Students who prefer a non-white background (some dyslexic students find it considerably easier to read text on a coloured background) can change the presentation of the exam to suit their needs and no matter where they sit in the exam (or taking formative tests at home) this is provided. Text size can also be altered.

Students have also reported that they found the online exam cleaner. Frequently incompletely rubbed out answers on an OMR form can cause the scanner to throw up a multi-answer warning. This takes time to correct as the member of staff administering the scanning process has to manually re-scan. Online the exam paper utilises radio buttons, check boxes and dropdown menus that unambiguously store only one answer. Students can change their answer selection as many times as they choose until finally submitting the form. The other advantage, especially with radio buttons, is that only one option can be selected for a multiple choice question, the interface constrains the permitted interactions. Sometimes on paper candidates mark too many options which cause problems when scanned.

Did implementation of this e-learning approach have any disadvantages or drawbacks?

This approach is inherently more risky than OMR as there are more things that can potentially go wrong than using paper.

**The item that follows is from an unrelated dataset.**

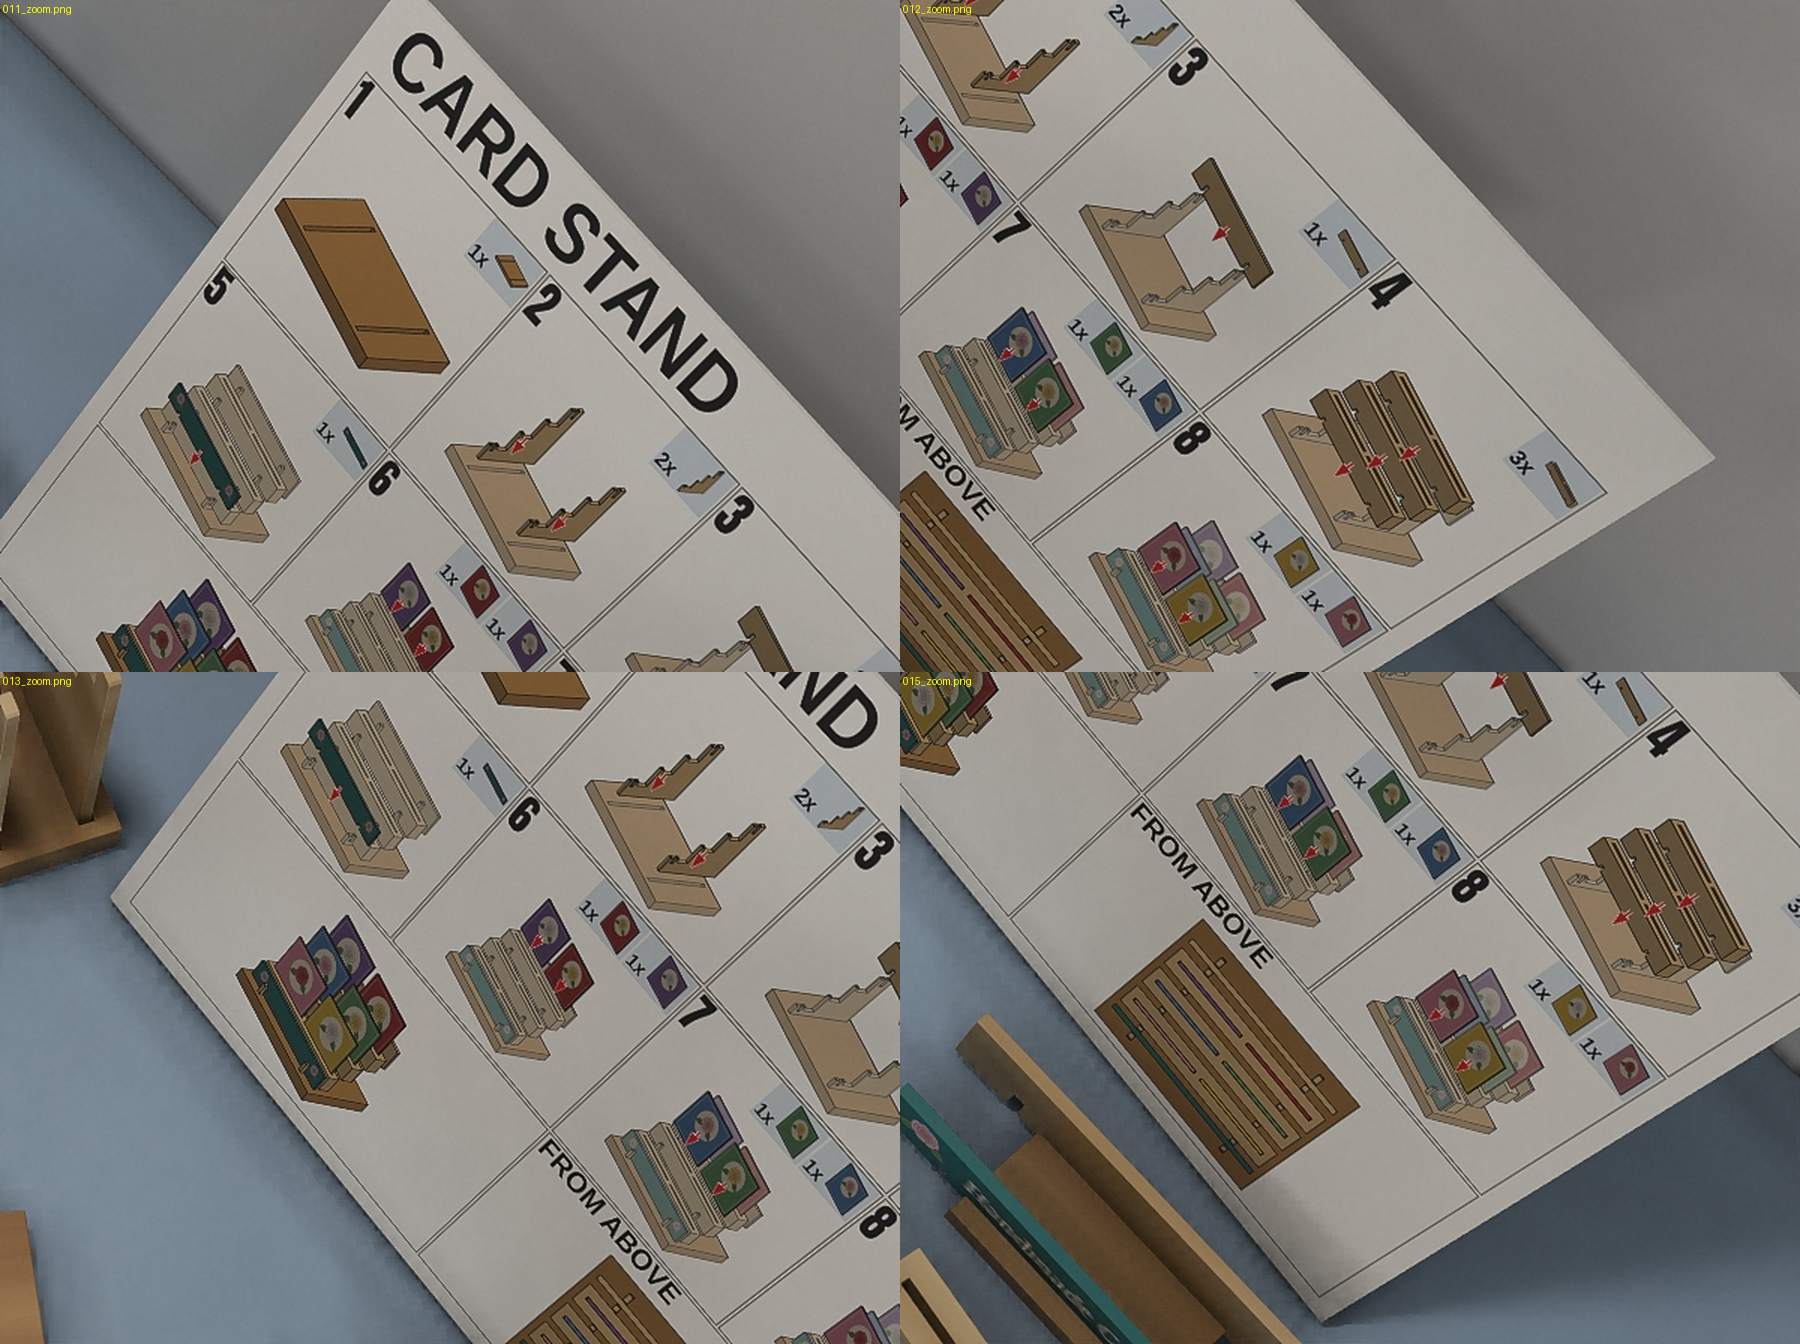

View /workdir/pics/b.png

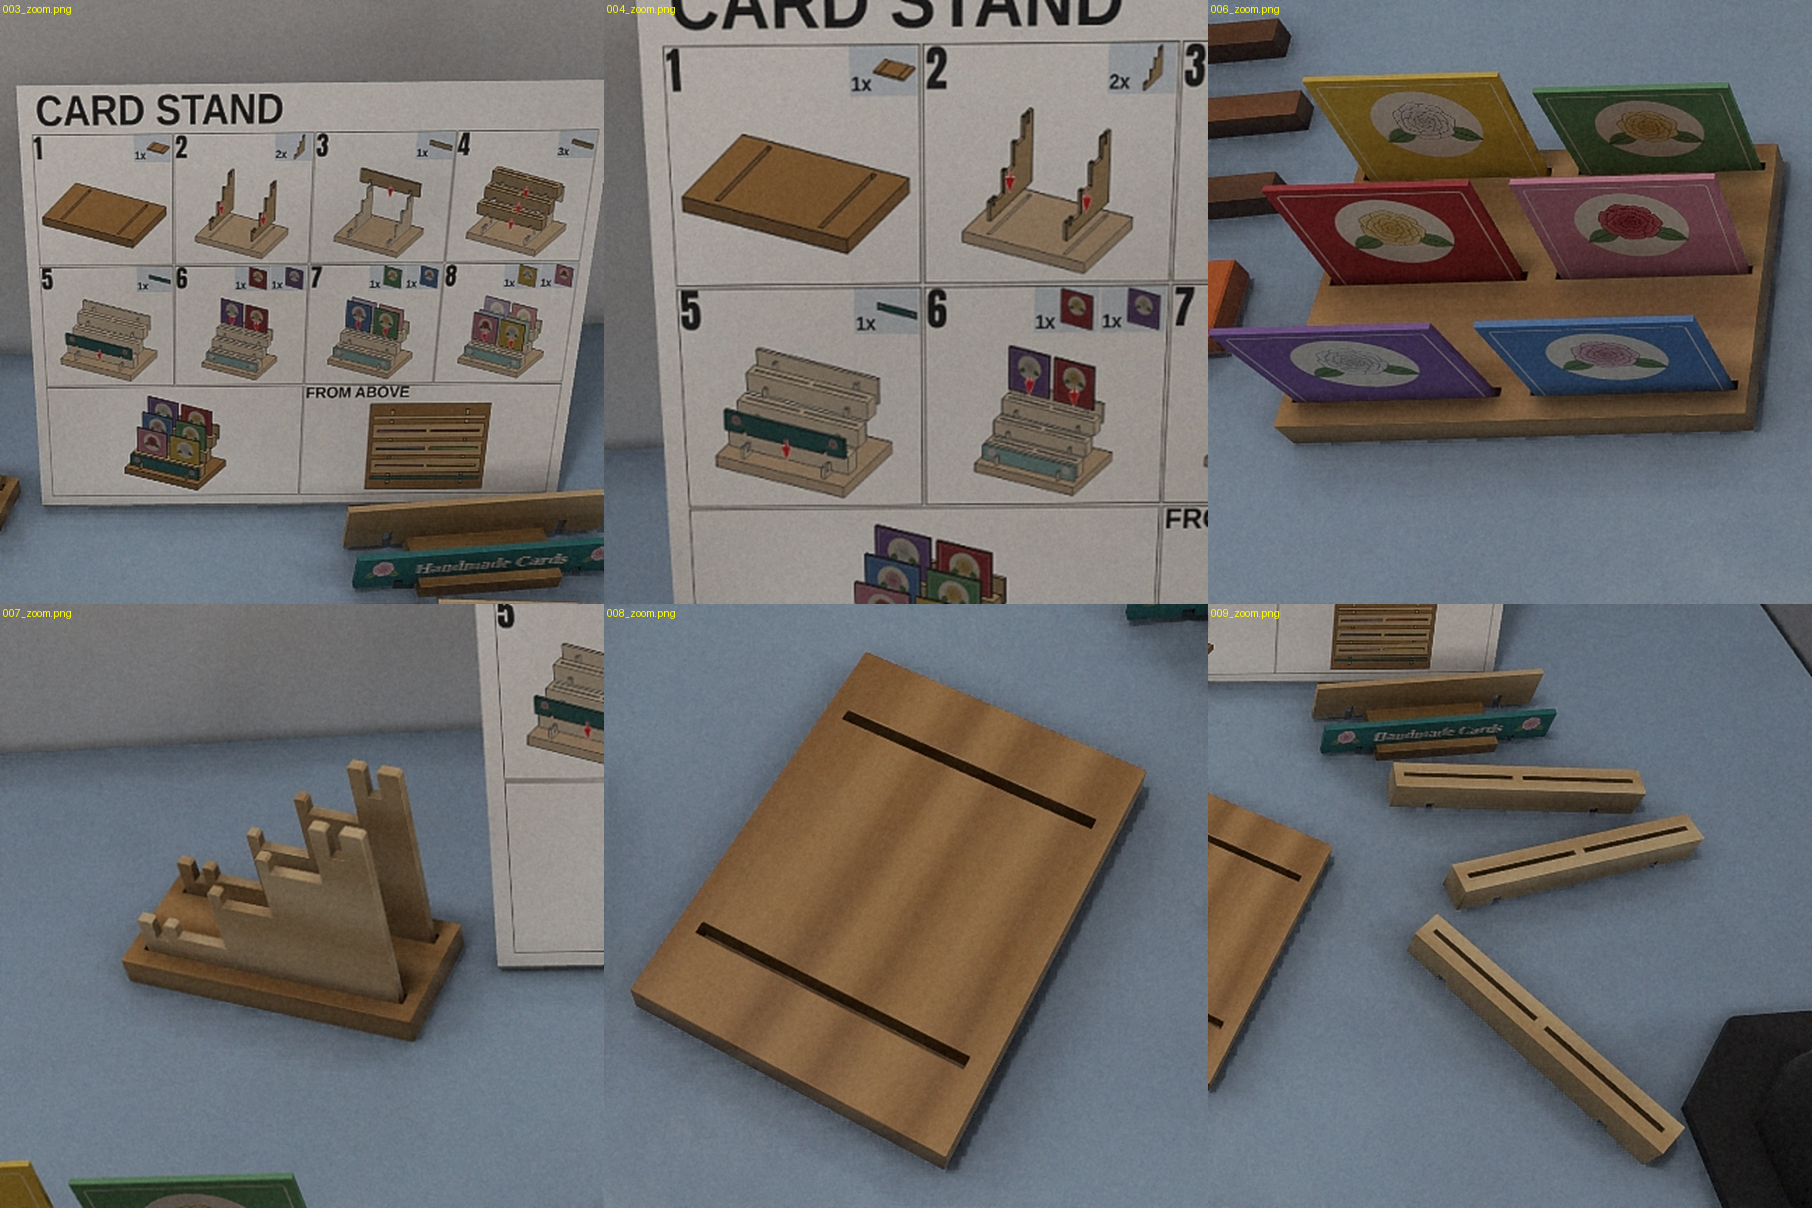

A successful examination is also reliant on more parts of the chain running successfully. These include servers, client computers, the network and power. Without any of these being in place at the right time, the exam will not run. Large computer labs are also required to sit a large cohort of students simultaneously and these need to have either enough distance between screens or physical barriers to prevent plagiarism.

Powerful servers are also required to cope with a large number of students taking an exam, especially at the start of the exam when they all send a request for the first page almost simultaneously. A backup server is also very useful so that, if there is a problem with the main server, the backup can be used instead and the exam does not need to be rescheduled. The configuration of these primary and backup servers is complex and requires specialists; the salaries of such personnel could be considered a financial drawback.

Some anxiety was seen in the students, especially for their first online exam, though it is predicted that this would rapidly decrease as their familiarity with the system grows. Alongside this there has been some anxiety also seen amongst staff. Although online exams should be very similar to paper based exams in the way in which they are organised by the institution (obviously apart from the type of delivery), it seems that the unfamiliarity of the online approach and the perceived lack of confidence in IT abilities can lead some staff to be shy of the new system. This can lead to more responsibility for the organisation of exams falling to IT staff, who wouldn't normally be involved in these stages.

How did this e-learning approach accord with or differ from any relevant departmental and/or institutional strategies?

It is the Medical Education Unit's role to lead the departmental strategy with respect to assessment. There are staff within the unit who specialise in medical education (including assessment) and staff whose responsibility it is to program and run the online assessment system and therefore lead the departmental strategy. These members of staff liaise with staff within the schools within the Faculty of Medicine to run online assessment.

The MEU started summative online exams 3 years ahead of the University's central IT team. When the University's Information Services started to look at software to begin summative online assessments, Touchstone was considered as an option to be adopted by the University but was beaten to second place by Questionmark Perception at the final stage. The Medical School has continued with Touchstone as there are a large number of questions within the system, staff are trained to use it and it has been designed around the question types used commonly in medicine.